In this article, the authors studied Electromagnetic-Interference-Shielding Effectiveness of 2 Lyocell-based Carbon Fabrics Carbonized at Various 3 Temperatures. The article could be acceptable for publication but it needs some revisions to help the authors and ensure the quality of the published papers in this journal.

1.      The whole manuscript must be carefully revised for sentence construction and language errors (certificate for the proofreading should be provided).

2.      Please re-write the abstract with brief overview of the preparation, emphasizing results and purpose of study.  What is EBI and PAM? Please define all abbreviations.

3.      There is no much discussion, the results in this study has been described extensively. The purpose of this section is to interpret, describe and compare the significance of your finding in light of what was already known about the research problem being investigated. The cited reference in this section is only 4 out of 37. Therefore, the obtained results should have compared with previous/published results

4.      In the discussion section, the authors should talk about potential errors from the machine resolution for the experiments and include errors bars in their results.

5.      The research problem should be stated concisely and identify research gaps.

6.      What is the time of carbonization?

7.      What is the tensile test condition and sample size and standard used?

8.      A schematic diagram for the EMI shielding mechanism needs more details in the introduction with include related Refs.

9.      The authors stated that To estimate the crystallinity of lyocell-based carbon fabrics obtained through various carbonization temperatures, XRD profiles were recorded But there is not any crystallinity values? Please explain.
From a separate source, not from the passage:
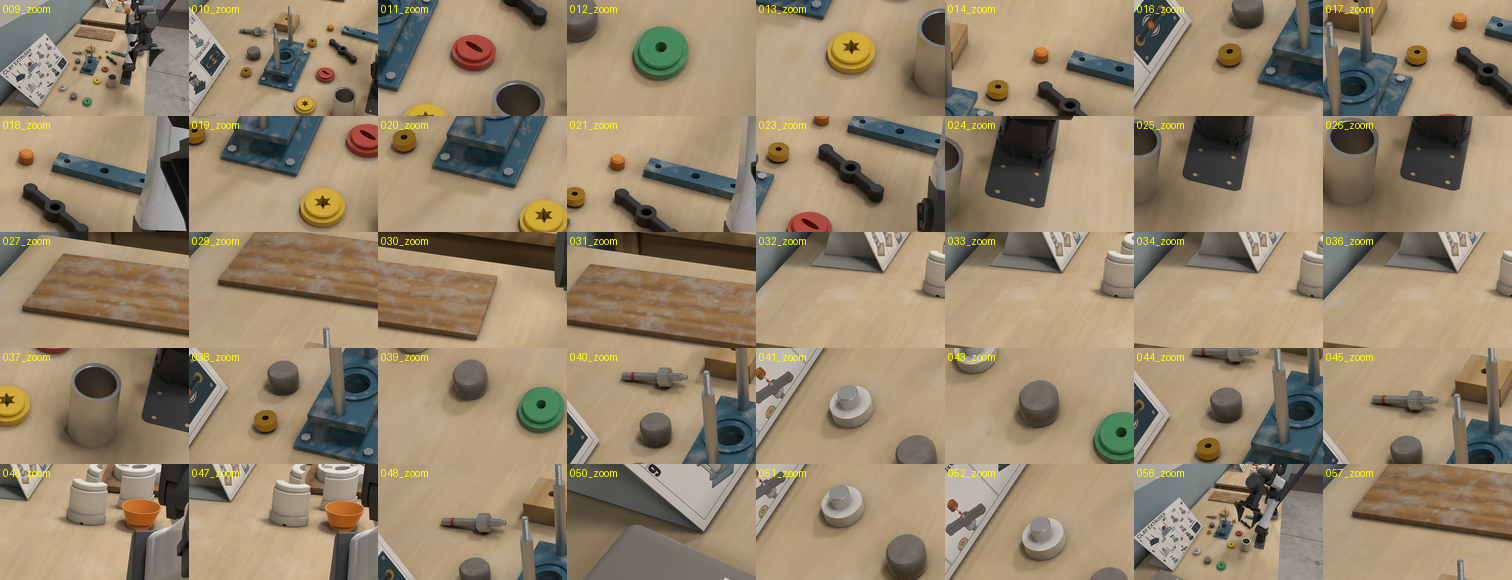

10.   Please provide stress-strain curve for the tensile strength test.

Author Response

Dear reviewer

We are thankful for your constructive comments on this manuscript, and have made the following revisions in response to them.

1. The whole manuscript must be carefully revised for sentence construction and language errors (certificate for the proofreading should be provided).

I have revised the entire manuscript to address issues pertaining to sentence construction, language, and grammar. Moreover, the language of the paper was reviewed by a prominent journal proofreading organization, named Editage. Please find attached the certificate for the same.

2. Please re-write the abstract with brief overview of the preparation, emphasizing results and purpose of study. What is EBI and PAM? Please define all abbreviations.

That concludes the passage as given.